Denis Pritt was characterised by George Orwell as "perhaps the most effective pro-Soviet publicist in this country".
21 Facts About Denis Pritt
Denis Pritt was born 22 September 1887 in London, the son of a metal merchant.
Denis Pritt was educated at Winchester College, which he left after four years so as to relocate to Geneva in order to learn French, with a view to joining his father's company.
Denis Pritt added German to his repertoire of languages in subsequent years.
Denis Pritt was admitted to the Middle Temple on 1 May 1906 and was called to the bar on 17 November 1909.
Denis Pritt continued to study law in 1909, obtaining a law degree from the University of London in 1910.
Denis Pritt began his legal practice as a specialist in workmen's compensation cases.
Denis Pritt married in July 1914, on the eve of the First World War.
Denis Pritt was made a member of the Labour Party's executive committee in 1936, remaining in that role for over a year.
Denis Pritt wrote an account of this, The Zinoviev Trial, which largely supported Joseph Stalin and his first purge of the Communist Party.

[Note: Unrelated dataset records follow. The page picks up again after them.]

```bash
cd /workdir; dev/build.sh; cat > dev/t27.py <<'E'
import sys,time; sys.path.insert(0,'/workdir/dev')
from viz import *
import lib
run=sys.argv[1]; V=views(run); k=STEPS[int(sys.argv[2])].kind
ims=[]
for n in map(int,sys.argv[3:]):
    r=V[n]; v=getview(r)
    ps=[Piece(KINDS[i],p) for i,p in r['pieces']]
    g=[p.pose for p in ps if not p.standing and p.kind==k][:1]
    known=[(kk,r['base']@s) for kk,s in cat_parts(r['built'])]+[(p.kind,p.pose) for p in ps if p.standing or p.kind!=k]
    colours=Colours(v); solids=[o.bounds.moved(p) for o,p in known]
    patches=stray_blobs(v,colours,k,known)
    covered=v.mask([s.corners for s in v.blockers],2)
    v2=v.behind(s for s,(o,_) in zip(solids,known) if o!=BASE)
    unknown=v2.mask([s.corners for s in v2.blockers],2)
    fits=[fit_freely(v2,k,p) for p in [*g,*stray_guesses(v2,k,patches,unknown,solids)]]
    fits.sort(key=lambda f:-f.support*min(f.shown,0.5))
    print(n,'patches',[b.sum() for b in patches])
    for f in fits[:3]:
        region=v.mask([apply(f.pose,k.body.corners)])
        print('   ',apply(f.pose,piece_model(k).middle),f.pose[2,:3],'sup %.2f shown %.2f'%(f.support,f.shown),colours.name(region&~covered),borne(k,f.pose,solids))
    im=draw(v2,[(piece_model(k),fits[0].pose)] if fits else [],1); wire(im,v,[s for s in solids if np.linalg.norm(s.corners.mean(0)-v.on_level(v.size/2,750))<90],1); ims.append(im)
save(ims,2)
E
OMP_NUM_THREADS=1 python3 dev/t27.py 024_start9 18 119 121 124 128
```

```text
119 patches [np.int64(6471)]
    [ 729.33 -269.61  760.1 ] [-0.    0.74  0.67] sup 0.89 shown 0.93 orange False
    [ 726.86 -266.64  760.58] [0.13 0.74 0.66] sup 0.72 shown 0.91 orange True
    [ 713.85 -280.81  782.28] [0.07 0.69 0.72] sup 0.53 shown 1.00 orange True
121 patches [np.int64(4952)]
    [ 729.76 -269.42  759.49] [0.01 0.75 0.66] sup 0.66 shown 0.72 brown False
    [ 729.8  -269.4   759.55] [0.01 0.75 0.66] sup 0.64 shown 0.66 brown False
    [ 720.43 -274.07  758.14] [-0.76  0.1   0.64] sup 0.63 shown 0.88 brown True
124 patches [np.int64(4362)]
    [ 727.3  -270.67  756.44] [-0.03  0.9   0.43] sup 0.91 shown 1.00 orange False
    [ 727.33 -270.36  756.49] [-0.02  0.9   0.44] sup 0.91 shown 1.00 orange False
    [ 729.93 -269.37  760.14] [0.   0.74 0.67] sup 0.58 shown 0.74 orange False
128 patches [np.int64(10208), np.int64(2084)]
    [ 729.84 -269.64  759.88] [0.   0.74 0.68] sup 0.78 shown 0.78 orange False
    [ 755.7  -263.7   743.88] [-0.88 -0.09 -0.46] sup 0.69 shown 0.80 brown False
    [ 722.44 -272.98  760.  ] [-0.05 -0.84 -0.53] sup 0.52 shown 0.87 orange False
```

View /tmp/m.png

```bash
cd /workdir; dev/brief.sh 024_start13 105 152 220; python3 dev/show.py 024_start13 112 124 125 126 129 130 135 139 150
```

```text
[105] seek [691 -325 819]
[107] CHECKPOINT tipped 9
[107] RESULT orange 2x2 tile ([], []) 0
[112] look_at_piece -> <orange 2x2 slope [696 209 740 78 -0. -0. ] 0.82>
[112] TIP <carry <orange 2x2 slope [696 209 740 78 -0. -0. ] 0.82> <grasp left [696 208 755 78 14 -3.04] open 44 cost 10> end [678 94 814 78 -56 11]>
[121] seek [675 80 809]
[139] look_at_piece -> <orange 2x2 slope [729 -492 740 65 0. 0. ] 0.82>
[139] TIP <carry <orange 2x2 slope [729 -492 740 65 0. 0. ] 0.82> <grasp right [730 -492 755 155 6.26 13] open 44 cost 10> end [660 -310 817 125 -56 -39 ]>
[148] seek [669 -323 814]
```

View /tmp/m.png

In 1940, Denis Pritt was expelled from the Labour Party for defending the Soviet invasion of Finland.
Denis Pritt was awarded the 1954 International Stalin Peace Prize and in 1957 became an honorary citizen of Leipzig, which was then in East Germany.
In 1931, Denis Pritt represented three Indian revolutionaries, Bhagat Singh, Sukhdev Thapar and Shivaram Rajguru before the Privy Council, arguing that the ordinance which had been used to establish a special tribunal to try them for the crime of murdering a policeman was ultra vires.
Denis Pritt successfully defended Ho Chi Minh in 1931 against a French request for his extradition from Hong Kong.
In 1933, Denis Pritt was chairman of the "International Commission of Inquiry into the Clarification of the Reichstag Fire", the so-called "London Counter-Process" to the Leipzig Reichstag Fire Process.
In 1942, he initially defended Gordon Cummins but, due to a technicality, the trial was abandoned and restarted with a new jury, and Denis Pritt was replaced by another lawyer.
Denis Pritt played a significant role in the Singaporean "Fajar trial" in May 1954.
Denis Pritt was the lead counsel of the University Socialist Club with the assistance of Lee Kuan Yew as the junior counsel and helped the club to win the case eventually.
Denis Pritt was said to have encouraged Billy Strachan, a fellow communist activist and one of the pioneers of black civil rights in Britain, to study law.
Denis Pritt died in 1972 at his home in Pamber Heath, Hampshire.
Denis Pritt is one of those on Orwell's list, a list prepared by George Orwell for the Information Research Department in 1949, after the start of the Cold War.